Unter bestimmten Voraussetzungen sind verschiedene Ermäßigungen des Normalsatzes möglich. Beim Kauf eines kleinen Besitztums auf dem Land oder einer bescheidenen Wohnung wird die normale Gebühr auf 6 % oder 5 % gesenkt, sofern ein Sozialkredit oder ein soziales Hypothekendarlehen gewährt wird. Der verminderte Satz von 6 % oder 5 % gilt aber nur für einen ersten Teilbetrag der Bemessungsgrundlage, die einen bestimmten Höchstbetrag nicht übersteigen darf. Ein eventueller Restbetrag wird zu 12,5 % oder 10 % besteuert.

Die geografische Lage des gekauften Gebäudes ist entscheidend für den Höchstbetrag, auf den der verminderte Satz Anwendung findet. Die Höchstbeträge schwanken je nachdem, ob die Gemeinde, in der die Immobilie liegt, sich in einer Zone mit sehr hohem Immobiliendruck (210.000 Euro), mit hohem Immobiliendruck (200.000 Euro) oder außerhalb dieser Zonen befindet (191.000 Euro).

BESTEUERUNGSGRUNDLAGE

Die Besteuerungsgrundlage der Registrierungsgebühr darf nicht weniger als der Verkaufswert des Gebäudes sein. Der Verkaufswert ist der Marktwert, d. h. der Preis, den der meistbietende Interessent unter Berücksichtigung der üblichen Marktwerte zum Zeitpunkt des Kaufes zu zahlen bereit wäre. Der Einnehmer des Registrierungsbüros hat den Auftrag, den Verkaufswert der verkauften Immobilie festzulegen. Wenn der Kaufpreis niedriger ist als derjenige, der ermittelt wurde, müssen Sie für die Differenz zusätzliche Registrierungsgebühren und Geldstrafen bezahlen.

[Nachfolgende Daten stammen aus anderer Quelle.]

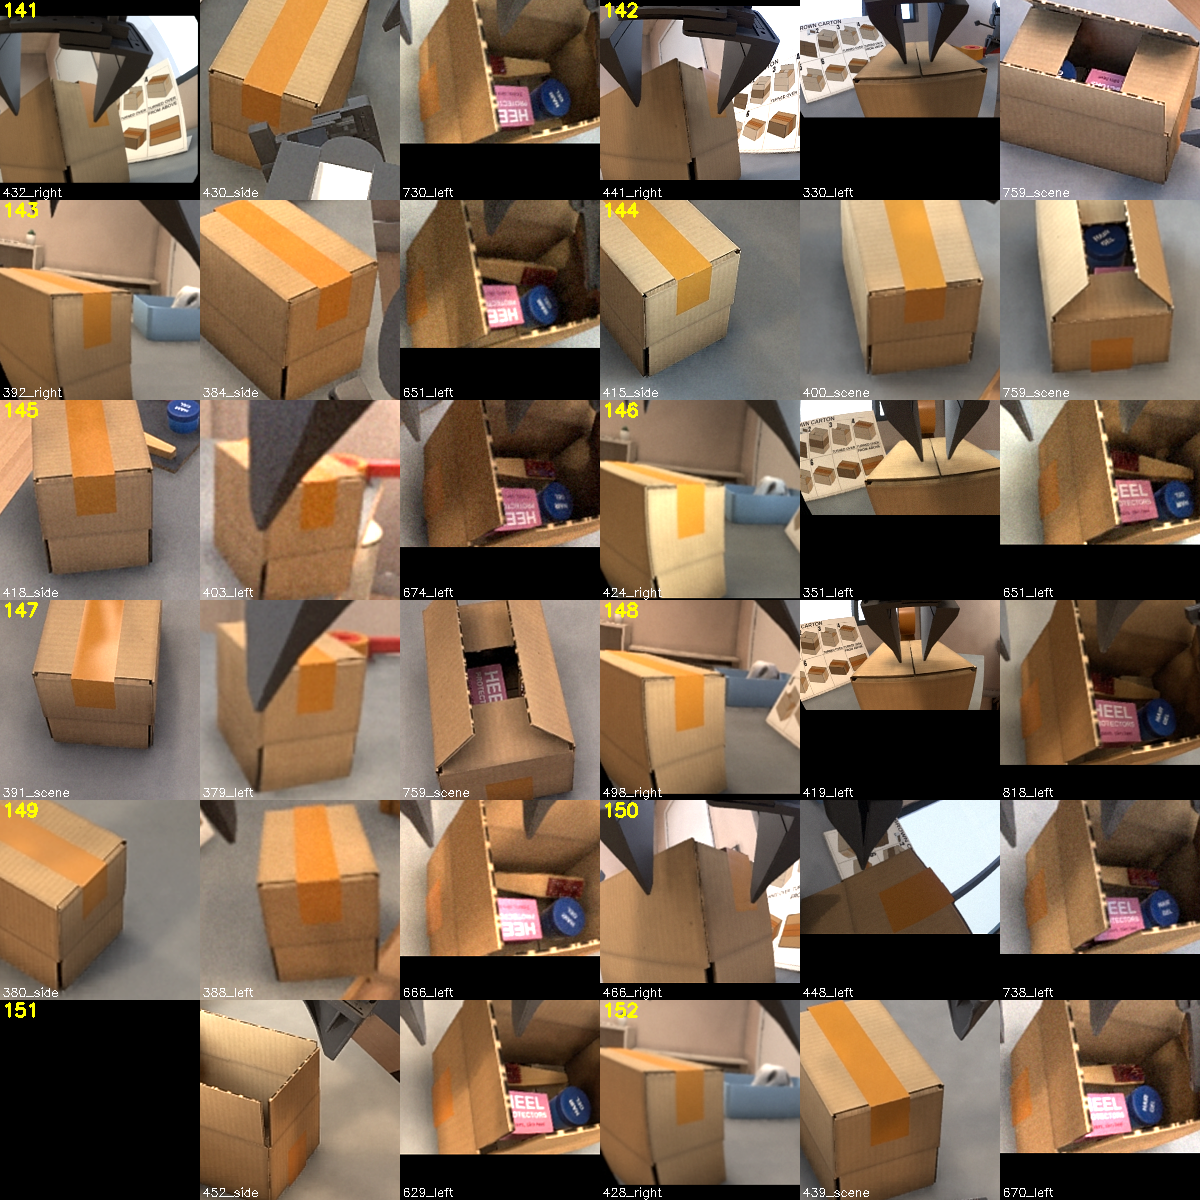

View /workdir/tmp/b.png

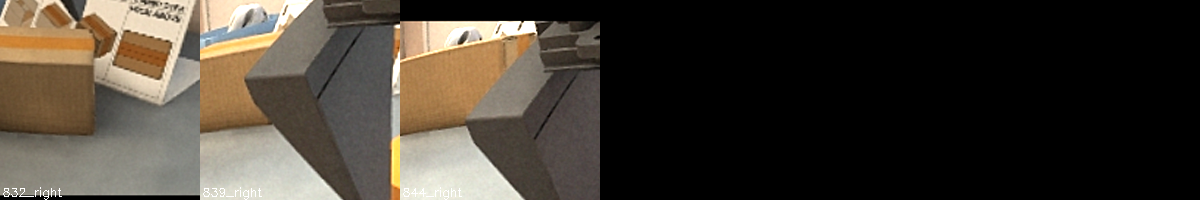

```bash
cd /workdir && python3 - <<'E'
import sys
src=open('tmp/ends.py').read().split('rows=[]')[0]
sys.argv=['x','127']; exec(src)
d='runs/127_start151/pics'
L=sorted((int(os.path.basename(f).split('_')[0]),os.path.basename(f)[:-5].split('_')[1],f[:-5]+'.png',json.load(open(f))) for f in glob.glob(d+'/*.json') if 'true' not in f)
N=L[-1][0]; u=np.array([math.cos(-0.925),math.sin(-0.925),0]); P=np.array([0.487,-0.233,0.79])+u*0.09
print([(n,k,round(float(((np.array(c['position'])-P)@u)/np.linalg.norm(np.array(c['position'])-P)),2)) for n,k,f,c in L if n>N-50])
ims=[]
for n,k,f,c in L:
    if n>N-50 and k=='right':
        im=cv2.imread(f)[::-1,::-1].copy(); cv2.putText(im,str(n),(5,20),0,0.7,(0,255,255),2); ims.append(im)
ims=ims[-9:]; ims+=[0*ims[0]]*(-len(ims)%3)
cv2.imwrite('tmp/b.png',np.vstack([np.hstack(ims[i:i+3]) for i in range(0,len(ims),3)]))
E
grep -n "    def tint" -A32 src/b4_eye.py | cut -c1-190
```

Die Parteien können auch in der Kaufurkunde vermerken, dass der vereinbarte Preis unter dem Verkaufswert der Immobilie liegt. In diesem Fall müssen sie angeben, welchen Verkaufswert sie der Immobilie zuweisen. Dieser Betrag gilt dann als Bemessungsgrundlage für die Registrierungsgebühren und zieht keine Geldstrafe nach sich. Das hindert jedoch den Kassenleiter nicht daran, die Verhältnismäßigkeit des Kaufpreises zu kontrollieren. Wenn er der Ansicht ist, dass Ihr Verkaufswert unter dem realen Verkaufswert liegt, wird er zusätzliche Gebühren nur auf den Unterschied zwischen diesen beiden erheben und Ihnen eine entsprechende Geldbuße auferlegen.

Sie können den vom Kassenleiter des Registrierungsbüros festgelegten Veräußerungswert anfechten, indem Sie ihm Ihre Bemerkungen und Einwände mitteilen und versuchen, eine gütliche Vereinbarung auszuhandeln. Falls sich diese Lösung als unmöglich erweist, müssen Sie offiziell Einspruch erheben und der Kassenleiter muss ein Sachverständigengutachten einholen.